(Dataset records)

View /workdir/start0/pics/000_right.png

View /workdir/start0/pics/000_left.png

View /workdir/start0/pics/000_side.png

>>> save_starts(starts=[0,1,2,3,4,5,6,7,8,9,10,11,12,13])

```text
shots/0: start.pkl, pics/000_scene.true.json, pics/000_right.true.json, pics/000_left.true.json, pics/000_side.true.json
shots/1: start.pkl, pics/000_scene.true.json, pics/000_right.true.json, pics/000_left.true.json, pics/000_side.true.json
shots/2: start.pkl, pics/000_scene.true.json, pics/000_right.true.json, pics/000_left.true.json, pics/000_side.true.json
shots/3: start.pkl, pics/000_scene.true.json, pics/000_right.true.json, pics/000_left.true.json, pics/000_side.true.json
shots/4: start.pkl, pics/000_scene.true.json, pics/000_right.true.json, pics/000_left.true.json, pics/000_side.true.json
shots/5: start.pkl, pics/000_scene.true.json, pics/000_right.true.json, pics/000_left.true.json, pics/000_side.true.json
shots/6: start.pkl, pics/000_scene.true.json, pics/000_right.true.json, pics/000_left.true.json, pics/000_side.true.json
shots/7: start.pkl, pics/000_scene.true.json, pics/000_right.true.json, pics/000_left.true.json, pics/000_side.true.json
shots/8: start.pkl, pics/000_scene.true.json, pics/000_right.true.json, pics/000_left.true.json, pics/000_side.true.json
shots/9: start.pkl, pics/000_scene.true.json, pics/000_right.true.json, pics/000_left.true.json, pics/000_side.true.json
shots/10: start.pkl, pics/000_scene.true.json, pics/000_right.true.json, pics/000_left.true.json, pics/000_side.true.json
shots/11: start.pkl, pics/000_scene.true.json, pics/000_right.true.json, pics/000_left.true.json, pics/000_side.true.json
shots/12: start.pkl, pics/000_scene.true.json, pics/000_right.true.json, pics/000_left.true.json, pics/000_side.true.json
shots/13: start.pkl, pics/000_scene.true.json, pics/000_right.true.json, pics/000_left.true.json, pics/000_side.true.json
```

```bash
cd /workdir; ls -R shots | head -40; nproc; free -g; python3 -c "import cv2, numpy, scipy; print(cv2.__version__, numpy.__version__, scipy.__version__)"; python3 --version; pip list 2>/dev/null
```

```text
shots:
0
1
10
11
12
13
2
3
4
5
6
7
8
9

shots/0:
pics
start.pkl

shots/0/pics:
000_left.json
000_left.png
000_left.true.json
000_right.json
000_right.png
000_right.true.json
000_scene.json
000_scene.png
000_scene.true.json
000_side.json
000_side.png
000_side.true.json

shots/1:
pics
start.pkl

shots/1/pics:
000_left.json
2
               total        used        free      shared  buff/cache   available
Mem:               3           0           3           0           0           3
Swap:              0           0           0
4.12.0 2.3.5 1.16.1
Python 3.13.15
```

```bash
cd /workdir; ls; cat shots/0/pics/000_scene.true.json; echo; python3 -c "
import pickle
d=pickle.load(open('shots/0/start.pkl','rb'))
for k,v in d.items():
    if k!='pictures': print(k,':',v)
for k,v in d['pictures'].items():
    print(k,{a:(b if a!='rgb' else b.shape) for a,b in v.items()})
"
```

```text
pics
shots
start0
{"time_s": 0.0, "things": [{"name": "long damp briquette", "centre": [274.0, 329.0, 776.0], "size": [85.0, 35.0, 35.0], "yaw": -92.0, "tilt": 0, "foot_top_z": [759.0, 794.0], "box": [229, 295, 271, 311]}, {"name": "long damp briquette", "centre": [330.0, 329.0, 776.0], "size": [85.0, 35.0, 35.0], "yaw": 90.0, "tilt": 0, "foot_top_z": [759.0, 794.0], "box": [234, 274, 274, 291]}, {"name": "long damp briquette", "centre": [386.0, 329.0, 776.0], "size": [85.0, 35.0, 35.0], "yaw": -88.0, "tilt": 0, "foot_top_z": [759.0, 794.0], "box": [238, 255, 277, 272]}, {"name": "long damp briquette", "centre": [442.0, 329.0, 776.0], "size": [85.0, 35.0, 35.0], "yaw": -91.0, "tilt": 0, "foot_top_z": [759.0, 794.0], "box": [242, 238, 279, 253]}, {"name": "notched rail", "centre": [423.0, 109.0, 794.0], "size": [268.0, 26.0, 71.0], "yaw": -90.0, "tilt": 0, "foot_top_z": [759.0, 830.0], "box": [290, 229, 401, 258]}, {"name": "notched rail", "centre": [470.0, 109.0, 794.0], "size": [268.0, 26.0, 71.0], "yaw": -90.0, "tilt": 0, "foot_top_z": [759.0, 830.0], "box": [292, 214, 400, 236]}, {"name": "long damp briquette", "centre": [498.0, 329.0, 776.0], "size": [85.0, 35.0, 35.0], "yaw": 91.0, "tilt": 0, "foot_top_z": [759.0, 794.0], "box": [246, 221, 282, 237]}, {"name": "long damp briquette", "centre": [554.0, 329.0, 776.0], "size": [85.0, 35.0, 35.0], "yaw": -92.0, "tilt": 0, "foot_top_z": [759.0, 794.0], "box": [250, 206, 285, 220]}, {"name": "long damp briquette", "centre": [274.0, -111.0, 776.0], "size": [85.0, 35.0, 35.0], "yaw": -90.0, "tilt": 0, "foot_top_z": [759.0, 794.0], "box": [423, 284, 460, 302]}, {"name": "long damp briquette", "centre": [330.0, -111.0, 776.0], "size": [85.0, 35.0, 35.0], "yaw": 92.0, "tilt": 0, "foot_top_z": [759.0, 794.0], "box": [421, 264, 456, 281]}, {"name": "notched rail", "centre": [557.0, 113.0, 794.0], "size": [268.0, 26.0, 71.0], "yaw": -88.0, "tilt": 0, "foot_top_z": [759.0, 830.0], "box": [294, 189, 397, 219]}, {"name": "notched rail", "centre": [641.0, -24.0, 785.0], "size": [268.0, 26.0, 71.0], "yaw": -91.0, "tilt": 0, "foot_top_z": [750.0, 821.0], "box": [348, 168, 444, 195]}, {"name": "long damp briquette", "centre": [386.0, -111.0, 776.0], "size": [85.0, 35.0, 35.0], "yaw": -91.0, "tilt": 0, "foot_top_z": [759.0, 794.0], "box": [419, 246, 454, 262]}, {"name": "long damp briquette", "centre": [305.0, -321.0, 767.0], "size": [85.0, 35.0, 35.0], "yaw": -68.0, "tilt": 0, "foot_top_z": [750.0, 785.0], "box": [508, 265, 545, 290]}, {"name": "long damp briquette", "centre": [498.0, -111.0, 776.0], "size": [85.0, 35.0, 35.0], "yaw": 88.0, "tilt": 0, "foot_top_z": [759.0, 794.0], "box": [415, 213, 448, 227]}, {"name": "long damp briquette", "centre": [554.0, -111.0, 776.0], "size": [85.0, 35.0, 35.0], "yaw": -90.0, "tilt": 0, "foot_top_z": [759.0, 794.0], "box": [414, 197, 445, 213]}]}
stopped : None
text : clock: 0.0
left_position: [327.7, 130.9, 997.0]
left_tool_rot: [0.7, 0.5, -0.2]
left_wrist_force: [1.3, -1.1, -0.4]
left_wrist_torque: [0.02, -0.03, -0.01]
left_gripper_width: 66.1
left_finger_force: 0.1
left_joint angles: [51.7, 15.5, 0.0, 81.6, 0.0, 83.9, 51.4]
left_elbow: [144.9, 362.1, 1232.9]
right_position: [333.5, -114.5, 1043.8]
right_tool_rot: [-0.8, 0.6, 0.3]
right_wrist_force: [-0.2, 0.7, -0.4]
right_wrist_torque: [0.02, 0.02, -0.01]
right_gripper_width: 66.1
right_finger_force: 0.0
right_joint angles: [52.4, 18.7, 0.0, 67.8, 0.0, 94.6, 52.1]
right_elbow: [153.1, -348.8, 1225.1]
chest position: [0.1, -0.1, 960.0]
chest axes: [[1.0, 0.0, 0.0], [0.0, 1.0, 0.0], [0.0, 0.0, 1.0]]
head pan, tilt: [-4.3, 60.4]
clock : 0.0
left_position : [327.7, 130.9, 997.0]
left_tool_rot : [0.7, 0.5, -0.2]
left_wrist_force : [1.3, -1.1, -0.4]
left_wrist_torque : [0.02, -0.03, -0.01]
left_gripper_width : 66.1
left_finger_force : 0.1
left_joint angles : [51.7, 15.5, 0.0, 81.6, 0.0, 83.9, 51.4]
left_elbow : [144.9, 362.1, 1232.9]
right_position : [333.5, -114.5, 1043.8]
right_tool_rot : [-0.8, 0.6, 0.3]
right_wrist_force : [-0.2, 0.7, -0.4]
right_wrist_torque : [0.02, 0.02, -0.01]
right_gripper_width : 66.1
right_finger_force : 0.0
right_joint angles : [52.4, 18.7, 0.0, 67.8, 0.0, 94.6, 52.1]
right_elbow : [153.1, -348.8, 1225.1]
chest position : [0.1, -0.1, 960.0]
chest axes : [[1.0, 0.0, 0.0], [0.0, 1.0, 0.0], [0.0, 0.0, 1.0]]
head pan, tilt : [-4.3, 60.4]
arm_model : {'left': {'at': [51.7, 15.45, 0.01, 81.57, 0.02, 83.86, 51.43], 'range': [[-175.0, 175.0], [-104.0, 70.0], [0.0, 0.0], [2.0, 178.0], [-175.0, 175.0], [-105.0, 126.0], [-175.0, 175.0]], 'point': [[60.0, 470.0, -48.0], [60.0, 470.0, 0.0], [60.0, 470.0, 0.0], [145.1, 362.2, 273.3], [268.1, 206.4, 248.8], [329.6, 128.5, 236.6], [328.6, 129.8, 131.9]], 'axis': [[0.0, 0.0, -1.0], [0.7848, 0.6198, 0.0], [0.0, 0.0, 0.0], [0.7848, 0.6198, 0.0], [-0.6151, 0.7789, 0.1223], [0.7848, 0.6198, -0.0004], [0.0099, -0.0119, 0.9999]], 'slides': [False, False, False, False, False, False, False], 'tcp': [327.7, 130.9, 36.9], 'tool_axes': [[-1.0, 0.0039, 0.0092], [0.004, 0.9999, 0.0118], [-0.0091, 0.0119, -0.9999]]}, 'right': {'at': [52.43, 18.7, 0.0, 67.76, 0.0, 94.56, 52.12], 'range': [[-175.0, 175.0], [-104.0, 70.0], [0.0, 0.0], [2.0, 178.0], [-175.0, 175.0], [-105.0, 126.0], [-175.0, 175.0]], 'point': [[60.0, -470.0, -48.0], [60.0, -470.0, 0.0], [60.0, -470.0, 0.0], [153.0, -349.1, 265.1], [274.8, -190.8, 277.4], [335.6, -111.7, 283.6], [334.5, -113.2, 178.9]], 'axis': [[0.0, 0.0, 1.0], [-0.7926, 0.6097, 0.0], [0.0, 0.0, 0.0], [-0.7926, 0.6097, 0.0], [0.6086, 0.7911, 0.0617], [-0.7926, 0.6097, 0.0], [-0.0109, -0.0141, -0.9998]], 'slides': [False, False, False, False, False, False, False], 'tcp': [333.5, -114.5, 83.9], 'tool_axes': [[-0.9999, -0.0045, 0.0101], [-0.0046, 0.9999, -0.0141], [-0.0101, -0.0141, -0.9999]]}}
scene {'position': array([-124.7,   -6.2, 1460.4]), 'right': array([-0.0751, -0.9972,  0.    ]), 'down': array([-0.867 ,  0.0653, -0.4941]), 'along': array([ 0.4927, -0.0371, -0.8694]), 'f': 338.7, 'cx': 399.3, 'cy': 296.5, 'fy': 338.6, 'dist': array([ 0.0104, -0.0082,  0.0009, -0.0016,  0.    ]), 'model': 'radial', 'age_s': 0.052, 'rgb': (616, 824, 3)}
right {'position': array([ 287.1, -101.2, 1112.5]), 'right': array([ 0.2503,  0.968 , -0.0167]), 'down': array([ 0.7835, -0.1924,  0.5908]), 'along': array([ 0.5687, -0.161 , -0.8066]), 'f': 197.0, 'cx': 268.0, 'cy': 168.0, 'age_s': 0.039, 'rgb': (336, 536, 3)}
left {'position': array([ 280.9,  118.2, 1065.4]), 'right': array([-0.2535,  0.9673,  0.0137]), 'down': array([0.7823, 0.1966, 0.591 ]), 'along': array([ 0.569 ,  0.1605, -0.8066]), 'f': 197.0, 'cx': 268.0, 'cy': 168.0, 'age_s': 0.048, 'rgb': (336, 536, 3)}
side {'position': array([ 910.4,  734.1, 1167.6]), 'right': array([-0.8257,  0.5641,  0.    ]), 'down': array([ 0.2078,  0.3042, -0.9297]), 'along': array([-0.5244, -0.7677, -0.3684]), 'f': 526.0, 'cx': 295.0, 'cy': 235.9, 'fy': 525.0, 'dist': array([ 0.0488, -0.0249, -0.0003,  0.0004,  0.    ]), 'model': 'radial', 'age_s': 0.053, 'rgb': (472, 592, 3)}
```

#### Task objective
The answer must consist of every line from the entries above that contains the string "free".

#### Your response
cd /workdir; ls -R shots | head -40; nproc; free -g; python3 -c "import cv2, numpy, scipy; print(cv2.__version__, numpy.__version__, scipy.__version__)"; python3 --version; pip list 2>/dev/null
               total        used        free      shared  buff/cache   available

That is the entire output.